Keluarga Micke tidak sendiri di dalam situasi ini. Untuk mengatasinya, para tenaga kesehatan di Provinsi Nusa Tenggara Timur pun memanfaatkan chatbot untuk memberikan dukungan informasi gizi terkait gizi kurang dan gizi buruk yang penting kepada mereka. Chatbot ini adalah bagian dari program percontohan yang diluncurkan oleh UNICEF bersama dengan pemerintah daerah Kota Kupang, Kabupaten Kupang sendiri merupakan satu dari 22 kabupaten/kota di Provinsi NTT dengan prevalensi malnutrisi yang tinggi.
Layanan chatbot yang dapat diakses melalui WhatsAapp ini berfungsi sebagai platform konseling bagi orang tua dan tenaga kesehatan untuk mendiskusikan status kesehatan dan gizi anak. Platform ini juga menyediakan beraneka sumber informasi untuk memastikan anak-anak selalu mendapatkan gizi sebaik mungkin.

“Kasus-kasus gizi buruk biasanya disebabkan oleh kekurangan informasi, karena orang tua dan pengasuh tidak sadar akan gejala, sebab, dan konsekuensi dari kondisi ini,” kata Blandina Rosalina Bait, UNICEF Indonesia Nutrition Specialist. “Kalaupun orang tua merasa anaknya terlalu kurus, mereka biasanya enggan pergi ke puskesmas karena takut dianggap kurang memperhatikan kesehatan dan gizi anak.”
Dalam hal keluarga memutuskan menemui tenaga kesehatan, umumnya anak hanya didampingi oleh ibu. Hal ini bisa membuat intervensi kesehatan tidak diterima dengan baik oleh anggota keluarga yang lain.
“Ada kalanya, setelah ibu kembali ke rumah dan hendak memberikan RUTF kepada anak, suami atau mertua perempuan menolak karena tidak tahu kandungan bahan dan manfaat RUTF,” jelas Yeni. “Dengan chatbot, yang mendapatkan informasi dan bisa menyimak video tentang RUTF bukan hanya ibu, tetapi juga anggota keluarga lain. Hal ini membantu mereka sebagai keluarga untuk memahami dan mendukung perawatan anak gizi buruk dengan RUTF.”

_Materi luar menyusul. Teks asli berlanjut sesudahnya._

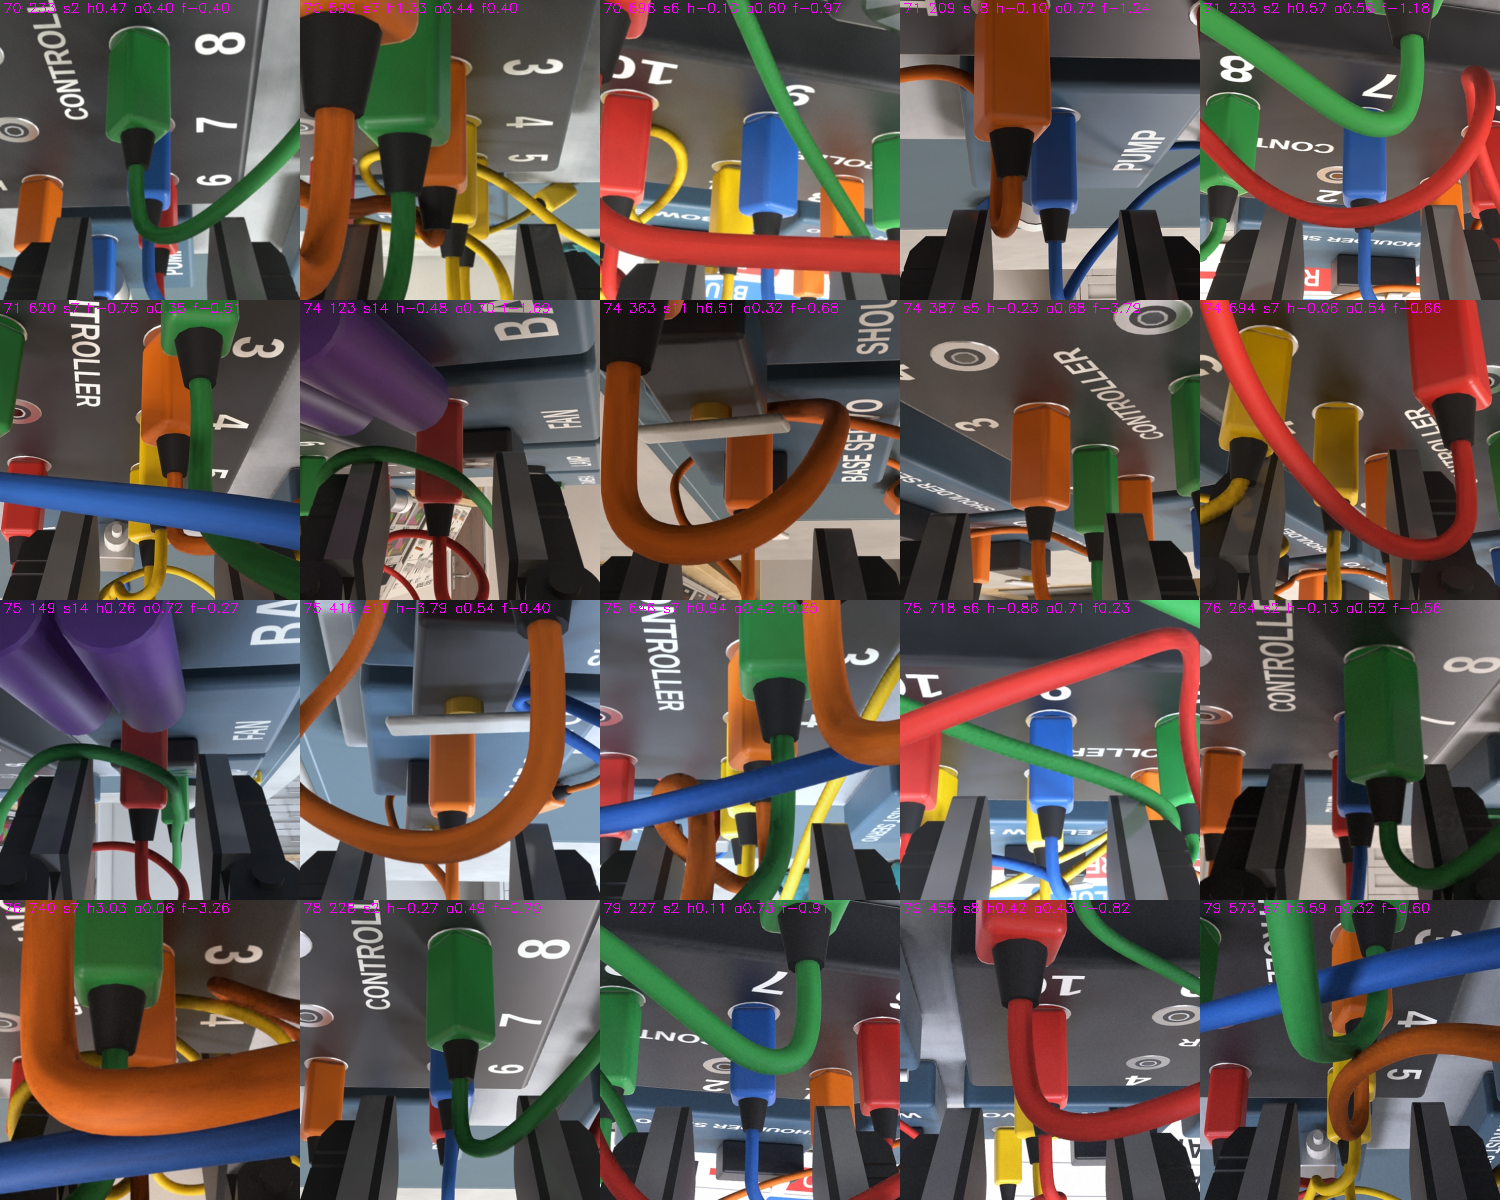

Suami Micke pun awalnya mengira RUTF saja tidak akan cukup untuk Felicity dan ingin memberikan bayinya susu formula. Namun, setelah membaca informasi yang disediakan melalui chatbot, Micke berhasil meyakinkan sang suami untuk menerima diagnosis dan langkah perawatan bagi Felicity.
“Saya senang dengan adanya chatbot karena pengetahuan saya jadi bertambah,” kata Micke.
Setelah lima pekan mendapatkan asupan RUTF, Felicity kini mencapai berat badan yang ideal. Micke pun bangga melihat putrinya tumbuh dengan baik, sekaligus menyadari perubahan pada kondisi fisik dan perilaku Felicity.

“Saya senang dengan adanya chatbot karena pengetahuan saya jadi bertambah."
“Secara fisik, Felicity sekarang kelihatan lebih berisi dan bisa bermain sendiri,” Micke menceritakan pengamatannya. “Ia dulu sering pilek, demam, ataupun batuk, tetapi belakangan ini ia selalu sehat.”
Diagnosis Felicity memang sempat membuat Micke berkecil hati, namun ia kini lebih optimis setelah menyaksikan tumbuh kembang sang anak. Terlebih, Felicity akan berulang tahun yang kedua.
“Saya tidak mau memaksa Felicity menjadi sosok tertentu. Saya hanya ingin ia tumbuh penuh berkat, agar bisa menjadi orang yang sehat, pintar, dan mampu meraih cita-citanya,” tutup Micke.